L'Île des morts, intégrale

L'Île des morts, intégrale

Roger ZELAZNY
MNÉMOS
480pp - 27,00 €

Bifrost n° 85

Critique parue en janvier 2017 dans Bifrost n° 85

Qui dit Roger Zelazny pense souvent en premier – et peut-être seulement – à sa longue saga des « Princes d’Ambre ». Voici par conséquent l’occasion de (re)découvrir dans une édition intégrale l’univers si particulier de Francis Sandow. Quel plaisir de retrouver la voix unique de Zelazny et son mélange si personnel d’élégance et d’érudition – ce qui est peut-être une belle définition du style.

Le livre adopte le même format et la même fabrication que les autres intégrales publiées par l’éditeur : couverture rigide, reliure solide, beau papier. Le volume est composé de deux courts romans, L’Île des morts, et Le Sérum de la déesse bleue, ainsi que de nouvelles dont on ne résiste pas au plaisir de citer les titres, « En cet instant de la tempête », « Cette montagne mortelle », « Lugubre lumière », « Les Furies » et « Clefs pour décembre ».

Ce qui fait la valeur d’une telle intégrale, ce n’est pas la seule compilation, aussi pertinente soit-elle. Mais au contraire le travail éditorial qui regroupe les textes éparpillés, auquel s’ajoute une très éclairante préface de Timothée Rey (dont la lecture en guise de postface est peut-être plus profitable), et un épais glossaire final. Autrement dit, le lecteur en a pour son argent avec un recueil qui se veut définitif.

Le choix de placer les textes dans l’ordre chronologique de la narration et non pas de leurs publications est également des plus pertinent.
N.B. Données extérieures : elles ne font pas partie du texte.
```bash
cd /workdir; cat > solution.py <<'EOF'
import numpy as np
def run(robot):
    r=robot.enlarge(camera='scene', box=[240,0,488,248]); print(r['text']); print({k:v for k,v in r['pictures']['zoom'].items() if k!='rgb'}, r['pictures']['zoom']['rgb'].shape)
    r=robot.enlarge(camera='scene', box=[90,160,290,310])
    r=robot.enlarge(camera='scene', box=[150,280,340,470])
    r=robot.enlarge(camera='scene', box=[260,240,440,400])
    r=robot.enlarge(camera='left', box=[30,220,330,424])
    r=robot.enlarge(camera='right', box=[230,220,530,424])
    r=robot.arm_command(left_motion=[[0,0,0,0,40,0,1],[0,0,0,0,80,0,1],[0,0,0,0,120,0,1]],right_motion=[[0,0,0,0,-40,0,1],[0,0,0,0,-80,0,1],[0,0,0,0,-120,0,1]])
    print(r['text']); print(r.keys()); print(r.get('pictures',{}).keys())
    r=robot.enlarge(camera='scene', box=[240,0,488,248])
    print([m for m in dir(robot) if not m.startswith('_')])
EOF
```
L’ensemble fait sens dans la mesure où ils se répondent, constituant autant de fragments d’une histoire du futur. L’esthétique du fragment est d’ailleurs celle qui domine ici. Nous sommes toujours à la lisière de la compréhension, témoins d’un monde dont les tenants et les aboutissants nous échappent, avec l’impression qu’il serait toujours possible d’en apprendre un petit peu plus.

Le personnage de Francis Sandow n’apparaît que dans le troisième texte du recueil, la novella éponyme. Il est le dernier humain, il est richissime et surtout un Faiseur de mondes, il peut façonner la réalité pour créer des mondes à sa guise. Il est aussi un dieu incarné : Shimbo de l’Arbre Noir. Or il ne cesse de recevoir des photos de personnes décédées qu’il a autrefois connues. Il part donc mener son enquête qui se révèlera progressivement être une quête.

L’expérience de la lecture dépasse et détruit par bien des aspects les codes du récit d’aventures auquel ce résumé pourrait laisser penser. Roger Zelazny est un conteur hors pair et passé les premiers textes, le processus d’immersion fonctionne à plein. La fresque baroque du Sérum de la déesse bleue est à ce titre exemplaire. Zelazny sait tour à tour être poète et visionnaire, avec une belle maîtrise de l’économie de moyens de la forme courte. Dans ce qui constitue un petit classique, il mène ses lecteurs aux confins de l’univers pour y trouver la beauté des questions existentielles, celles dont seuls les mythes ont la clé.